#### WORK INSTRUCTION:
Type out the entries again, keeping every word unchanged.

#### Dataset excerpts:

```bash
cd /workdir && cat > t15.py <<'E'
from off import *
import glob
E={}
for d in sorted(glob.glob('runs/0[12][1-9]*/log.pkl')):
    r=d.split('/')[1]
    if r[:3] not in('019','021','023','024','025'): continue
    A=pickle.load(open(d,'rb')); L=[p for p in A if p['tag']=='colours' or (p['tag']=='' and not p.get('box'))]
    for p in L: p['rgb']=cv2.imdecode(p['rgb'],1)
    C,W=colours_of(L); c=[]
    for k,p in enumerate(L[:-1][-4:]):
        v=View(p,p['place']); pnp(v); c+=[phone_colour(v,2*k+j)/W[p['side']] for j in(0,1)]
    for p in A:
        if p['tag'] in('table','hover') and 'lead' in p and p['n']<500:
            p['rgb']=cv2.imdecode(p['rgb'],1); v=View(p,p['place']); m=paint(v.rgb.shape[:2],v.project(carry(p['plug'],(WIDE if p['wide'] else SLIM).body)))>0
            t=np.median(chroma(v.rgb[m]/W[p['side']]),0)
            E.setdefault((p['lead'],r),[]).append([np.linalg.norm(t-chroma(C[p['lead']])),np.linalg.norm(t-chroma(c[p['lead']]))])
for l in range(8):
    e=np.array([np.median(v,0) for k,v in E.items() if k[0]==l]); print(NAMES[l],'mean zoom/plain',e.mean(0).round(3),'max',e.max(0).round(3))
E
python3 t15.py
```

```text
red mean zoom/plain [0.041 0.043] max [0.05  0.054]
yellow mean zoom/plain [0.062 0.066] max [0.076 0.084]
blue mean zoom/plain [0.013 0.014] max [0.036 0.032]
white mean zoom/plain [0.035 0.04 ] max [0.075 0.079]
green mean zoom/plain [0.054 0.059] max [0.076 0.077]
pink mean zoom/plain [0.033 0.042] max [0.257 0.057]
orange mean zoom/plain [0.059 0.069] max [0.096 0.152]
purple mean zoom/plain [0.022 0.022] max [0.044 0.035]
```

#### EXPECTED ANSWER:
```bash
cd /workdir && cat > t15.py <<'E'
from off import *
import glob
E={}
for d in sorted(glob.glob('runs/0[12][1-9]*/log.pkl')):
    r=d.split('/')[1]
    if r[:3] not in('019','021','023','024','025'): continue
    A=pickle.load(open(d,'rb')); L=[p for p in A if p['tag']=='colours' or (p['tag']=='' and not p.get('box'))]
    for p in L: p['rgb']=cv2.imdecode(p['rgb'],1)
    C,W=colours_of(L); c=[]
    for k,p in enumerate(L[:-1][-4:]):
        v=View(p,p['place']); pnp(v); c+=[phone_colour(v,2*k+j)/W[p['side']] for j in(0,1)]
    for p in A:
        if p['tag'] in('table','hover') and 'lead' in p and p['n']<500:
            p['rgb']=cv2.imdecode(p['rgb'],1); v=View(p,p['place']); m=paint(v.rgb.shape[:2],v.project(carry(p['plug'],(WIDE if p['wide'] else SLIM).body)))>0
            t=np.median(chroma(v.rgb[m]/W[p['side']]),0)
            E.setdefault((p['lead'],r),[]).append([np.linalg.norm(t-chroma(C[p['lead']])),np.linalg.norm(t-chroma(c[p['lead']]))])
for l in range(8):
    e=np.array([np.median(v,0) for k,v in E.items() if k[0]==l]); print(NAMES[l],'mean zoom/plain',e.mean(0).round(3),'max',e.max(0).round(3))
E
python3 t15.py
```

```text
red mean zoom/plain [0.041 0.043] max [0.05  0.054]
yellow mean zoom/plain [0.062 0.066] max [0.076 0.084]
blue mean zoom/plain [0.013 0.014] max [0.036 0.032]
white mean zoom/plain [0.035 0.04 ] max [0.075 0.079]
green mean zoom/plain [0.054 0.059] max [0.076 0.077]
pink mean zoom/plain [0.033 0.042] max [0.257 0.057]
orange mean zoom/plain [0.059 0.069] max [0.096 0.152]
purple mean zoom/plain [0.022 0.022] max [0.044 0.035]
```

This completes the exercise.